More than 300 people are feared dead with hundreds injured in a pair of bomb blasts that rocked Somalia‘s capital of Mogadishu on Saturday.
Police said a truck bomb exploded outside a hotel near the Ministry of Foreign Affairs in the crowded K5 intersection. Two hours later, another explosion rattled the Medina district, which houses Somali National University. The attacks claimed more than 300 lives and injured another 300, according to the Associated Press, making it the deadliest attack in Somalia’s history and one of the worst in the world in recent years. The toll is expected to rise as excavations of the blast sites continue.

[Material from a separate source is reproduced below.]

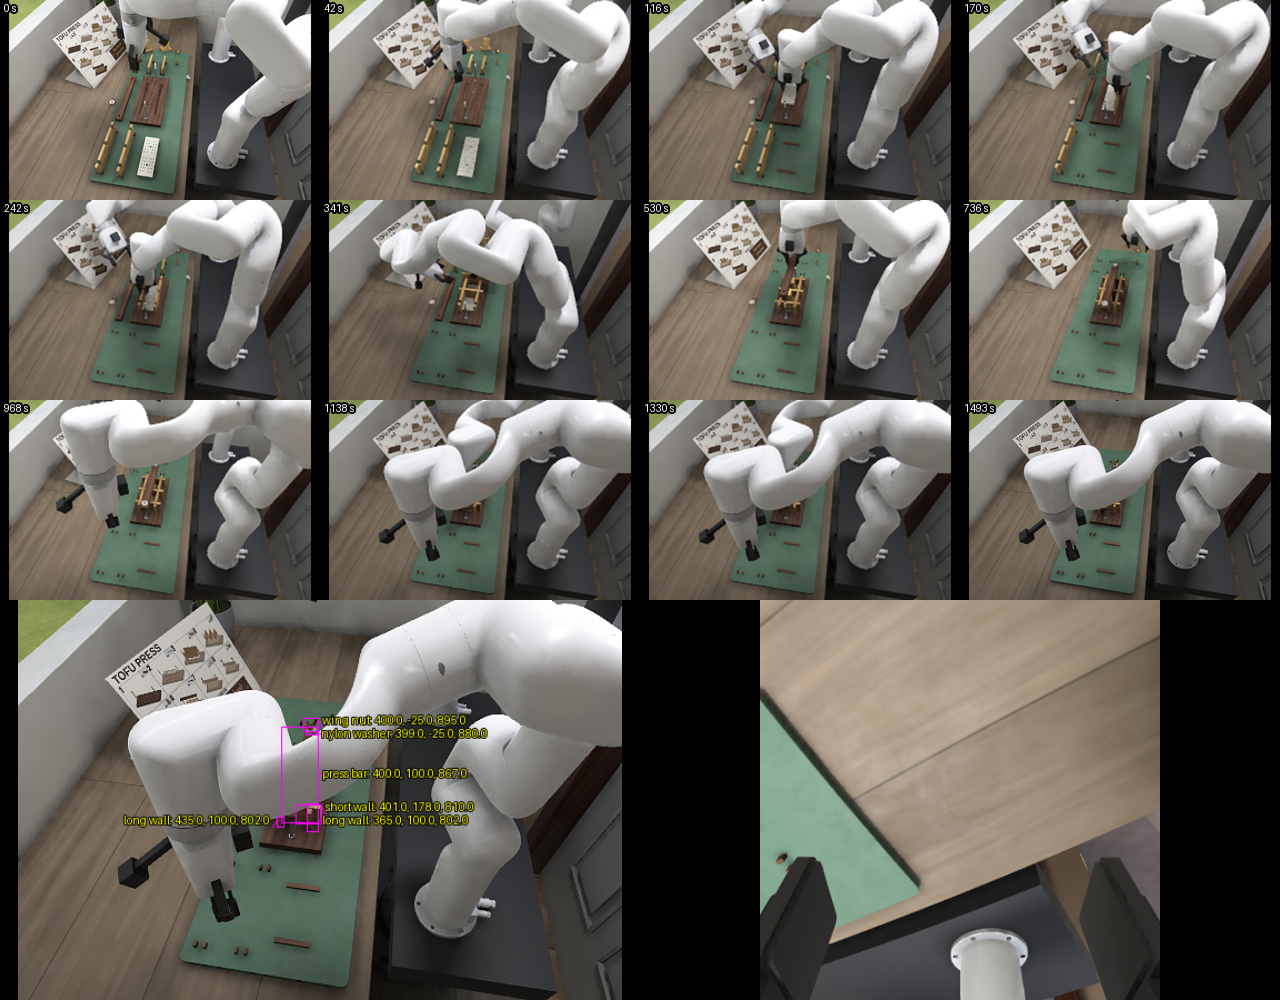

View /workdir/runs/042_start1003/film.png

Who carried out the atrocity?
The attacks are believed to have been carried out by al Shabaab, an Islamist group with links to al-Qaeda, which has waged an insurgency against Somalia’s fragile U.N.-backed government since 2007, which is riven with internal clan schisms. The group, whose name means “the youth“, hopes to impose a strict interpretation of Islamic sharia law. It has received less attention than other terrorist organizations, and its operations have largely been confined to Somalia and its neighbors. The group has also vowed to expel any members allied to the Islamic State.
But hasn’t fighting died down in Somalia?

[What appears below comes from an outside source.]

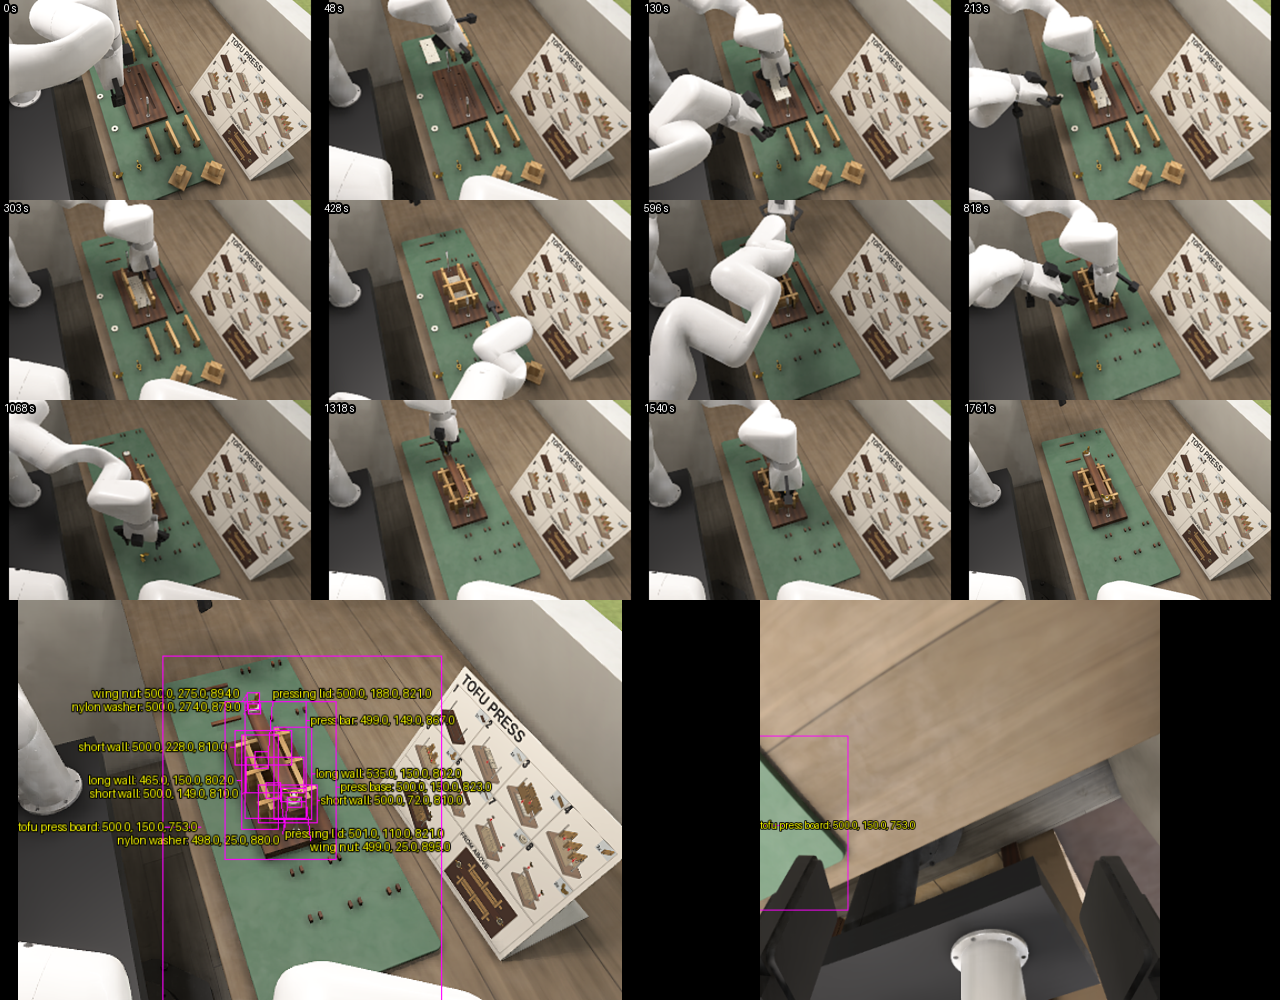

The most intense fighting has subsided since Somalian forces allied with African Union peacekeepers drove al Shabaab out of Mogadishu in 2011. But the group has since carried out several high-profile attacks in East Africa, including an assault on Kenya’s upscale Westgate shopping mall in 2013 that killed 67, as well as assaults on Somali military bases that have included suicide bombers. On Saturday, the group also seized the town of Bariire, 31 miles from Mogadishu.
Isn’t the U.S. involved in the conflict?
Al Shabaab has vowed to escalate activities this year after both U.S. President Donald Trump and Somali President Mohamed Abdullahi Mohamed, who was elected in February, announced new measures targeting the group. Trump designated Somalia an “area of hostilities” in March while relaxing combat regulations that will allow more airstrikes with greater latitude for civilian casualties. Trump also reauthorized deploying regular U.S. forces in Somalia.
The U.S. mostly pulled out of Somalia after the “Black Hawk Down” incident in 1993, when 19 American soldiers were killed and two helicopters shot down over Mogadishu. But hundreds of American Special Operations forces remained in the country, training Somali and African Union forces and participating in raids. In May, one American Navy SEAL was killed in a shoot-out with al Shabaab, the first U.S. casualty since 1994.